Толпа отхлынула, обезоружив Унгерна и связав ему руки. Рослый цирик подвел барону его испуганную, дрожащую лошадь. Указал на седло:
— Садись!
Голова кружилась. Перед глазами плыли зеленые круги. Унгерн машинально занес ногу в стремя и покачнулся, потеряв равновесие. Цирик поддержал его снизу. Почувствовав хозяина, лошадь успокоилась. Унгерн оглянулся кругом, как будто не понимая: что же, собственно, случилось?
Запад краснел от уходящего солнца. Тонко прожужжал комар и затих, впившись в щеку. Унгерн дернул рукой, чтоб согнать его, почувствовал боль от врезавшегося в тело тонкого ремня — и тогда понял…
Это был конец.
Молнией пронеслась в мозгу вся недолгая и по сути бессмысленная жизнь. И последней мыслью было: почему сразу не убили? А за ней вторая прошла по спине неприятным ознобом: значит, будут пытать.
Цирики, столпившись вокруг убитого наповал товарища, о чем-то тихо разговаривали. Потом несколько человек пошли к заседланным коням. Унгерн перевел глаза на цирика, державшего под уздцы его лошадь.
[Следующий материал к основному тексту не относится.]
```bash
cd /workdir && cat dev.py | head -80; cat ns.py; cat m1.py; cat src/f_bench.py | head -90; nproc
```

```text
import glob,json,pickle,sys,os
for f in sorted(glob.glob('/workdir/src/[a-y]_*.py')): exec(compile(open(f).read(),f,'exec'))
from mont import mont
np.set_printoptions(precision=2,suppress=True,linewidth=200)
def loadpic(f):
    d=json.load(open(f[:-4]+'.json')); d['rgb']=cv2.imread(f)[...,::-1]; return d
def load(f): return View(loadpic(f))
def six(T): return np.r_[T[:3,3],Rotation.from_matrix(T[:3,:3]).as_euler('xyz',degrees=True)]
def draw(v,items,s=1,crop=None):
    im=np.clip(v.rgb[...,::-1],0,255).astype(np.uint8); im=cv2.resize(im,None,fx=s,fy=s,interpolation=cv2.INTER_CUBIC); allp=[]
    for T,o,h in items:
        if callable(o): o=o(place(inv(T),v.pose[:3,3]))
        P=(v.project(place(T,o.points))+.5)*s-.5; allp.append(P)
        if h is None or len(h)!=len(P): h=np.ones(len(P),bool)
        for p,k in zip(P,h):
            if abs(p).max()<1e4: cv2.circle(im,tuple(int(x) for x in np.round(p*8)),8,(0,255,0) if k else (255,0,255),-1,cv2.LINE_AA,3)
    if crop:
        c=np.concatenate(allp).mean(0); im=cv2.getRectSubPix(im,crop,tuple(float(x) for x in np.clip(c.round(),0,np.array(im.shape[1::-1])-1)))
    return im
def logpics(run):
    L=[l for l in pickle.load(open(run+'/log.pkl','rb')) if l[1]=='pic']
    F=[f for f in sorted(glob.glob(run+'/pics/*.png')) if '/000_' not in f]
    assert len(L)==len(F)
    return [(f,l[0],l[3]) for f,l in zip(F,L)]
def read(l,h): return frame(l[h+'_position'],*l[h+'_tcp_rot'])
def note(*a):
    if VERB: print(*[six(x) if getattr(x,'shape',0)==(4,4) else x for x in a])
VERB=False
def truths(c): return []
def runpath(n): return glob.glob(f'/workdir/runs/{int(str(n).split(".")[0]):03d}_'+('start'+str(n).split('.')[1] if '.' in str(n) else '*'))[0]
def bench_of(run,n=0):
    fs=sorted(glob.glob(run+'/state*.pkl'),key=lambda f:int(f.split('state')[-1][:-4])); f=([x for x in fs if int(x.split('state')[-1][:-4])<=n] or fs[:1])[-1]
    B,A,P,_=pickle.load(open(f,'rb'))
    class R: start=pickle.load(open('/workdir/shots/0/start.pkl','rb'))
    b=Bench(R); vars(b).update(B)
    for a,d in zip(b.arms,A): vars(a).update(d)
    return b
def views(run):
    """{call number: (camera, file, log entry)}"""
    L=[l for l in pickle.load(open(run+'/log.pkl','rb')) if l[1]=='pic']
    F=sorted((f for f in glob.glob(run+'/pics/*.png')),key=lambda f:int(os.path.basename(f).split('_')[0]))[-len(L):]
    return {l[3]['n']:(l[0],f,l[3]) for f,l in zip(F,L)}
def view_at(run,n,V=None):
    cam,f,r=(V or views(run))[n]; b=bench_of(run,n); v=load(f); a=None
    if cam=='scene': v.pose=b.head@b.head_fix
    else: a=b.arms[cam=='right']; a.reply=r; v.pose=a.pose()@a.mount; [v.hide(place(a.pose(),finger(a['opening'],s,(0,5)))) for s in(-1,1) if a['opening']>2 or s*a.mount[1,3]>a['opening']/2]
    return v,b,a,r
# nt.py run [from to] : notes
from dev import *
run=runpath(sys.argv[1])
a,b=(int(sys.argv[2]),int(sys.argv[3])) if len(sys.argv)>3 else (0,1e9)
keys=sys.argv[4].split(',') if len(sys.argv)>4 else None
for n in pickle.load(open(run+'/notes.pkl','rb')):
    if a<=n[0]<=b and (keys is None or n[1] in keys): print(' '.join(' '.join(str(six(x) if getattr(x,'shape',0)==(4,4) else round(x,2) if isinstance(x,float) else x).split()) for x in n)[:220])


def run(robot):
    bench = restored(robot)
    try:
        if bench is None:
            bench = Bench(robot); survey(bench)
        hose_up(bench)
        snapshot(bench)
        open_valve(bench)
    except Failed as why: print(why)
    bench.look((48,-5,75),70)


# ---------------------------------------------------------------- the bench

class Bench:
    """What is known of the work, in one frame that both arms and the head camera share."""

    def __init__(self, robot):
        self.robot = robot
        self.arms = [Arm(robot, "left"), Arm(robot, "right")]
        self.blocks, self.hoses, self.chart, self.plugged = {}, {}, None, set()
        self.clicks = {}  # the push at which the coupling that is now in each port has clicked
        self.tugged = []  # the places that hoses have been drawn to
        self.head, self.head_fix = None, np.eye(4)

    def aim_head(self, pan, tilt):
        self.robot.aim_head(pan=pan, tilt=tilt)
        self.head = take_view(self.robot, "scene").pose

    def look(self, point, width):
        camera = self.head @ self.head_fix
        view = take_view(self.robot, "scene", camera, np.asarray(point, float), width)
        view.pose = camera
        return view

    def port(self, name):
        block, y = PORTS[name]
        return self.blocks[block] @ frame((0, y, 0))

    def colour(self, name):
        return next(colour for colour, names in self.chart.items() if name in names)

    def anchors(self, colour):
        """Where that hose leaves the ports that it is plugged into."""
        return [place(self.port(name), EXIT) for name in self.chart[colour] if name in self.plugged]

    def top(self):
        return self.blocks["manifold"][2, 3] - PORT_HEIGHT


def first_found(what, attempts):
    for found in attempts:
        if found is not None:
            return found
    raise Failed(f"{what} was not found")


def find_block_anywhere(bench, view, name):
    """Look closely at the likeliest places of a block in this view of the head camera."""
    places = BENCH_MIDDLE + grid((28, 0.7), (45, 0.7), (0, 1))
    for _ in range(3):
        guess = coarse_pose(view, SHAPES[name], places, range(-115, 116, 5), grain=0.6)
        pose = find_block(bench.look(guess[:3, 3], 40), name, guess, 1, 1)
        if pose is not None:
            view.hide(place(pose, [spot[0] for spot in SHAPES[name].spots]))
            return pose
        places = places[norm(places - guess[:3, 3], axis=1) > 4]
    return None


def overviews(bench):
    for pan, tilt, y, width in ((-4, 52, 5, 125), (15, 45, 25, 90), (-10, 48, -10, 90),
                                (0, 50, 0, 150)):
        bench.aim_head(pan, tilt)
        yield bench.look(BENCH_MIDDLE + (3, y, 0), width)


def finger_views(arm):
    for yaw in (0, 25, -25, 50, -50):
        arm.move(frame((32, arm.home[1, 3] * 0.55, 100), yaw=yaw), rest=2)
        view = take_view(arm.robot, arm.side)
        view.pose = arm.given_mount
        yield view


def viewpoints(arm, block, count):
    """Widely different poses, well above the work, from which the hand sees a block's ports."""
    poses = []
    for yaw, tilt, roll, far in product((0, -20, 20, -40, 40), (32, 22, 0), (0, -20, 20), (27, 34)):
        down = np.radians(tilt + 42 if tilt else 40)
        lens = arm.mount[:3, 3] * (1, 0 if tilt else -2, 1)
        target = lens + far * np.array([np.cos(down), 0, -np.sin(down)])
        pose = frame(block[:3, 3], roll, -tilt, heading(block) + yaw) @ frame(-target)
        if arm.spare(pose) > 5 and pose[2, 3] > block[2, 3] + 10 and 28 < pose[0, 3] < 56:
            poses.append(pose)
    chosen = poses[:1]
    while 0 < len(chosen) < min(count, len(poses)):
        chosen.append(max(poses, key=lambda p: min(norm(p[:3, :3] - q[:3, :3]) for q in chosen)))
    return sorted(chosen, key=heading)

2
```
Встретив пристальный взгляд барона, тот поднес руку к лицу, тронул щеку и спросил по-русски:
— Помнишь?
На щеке светлел длинный шрам от нагайки.
Барон вспомнил отступление под Алтаном, переправу через реку и последним усилием воли расхохотался в лицо монголу:
— Мало ли я всякой сволочи перепорол!
По лицу солдата прошла дрожь. Ничего не ответив, он крепче сжал поводья. К ним подъехали верхами несколько цириков. Унгерн молчал. Всадники окружили его, взяли за поводья лошадь и на рысях пошли из лагеря.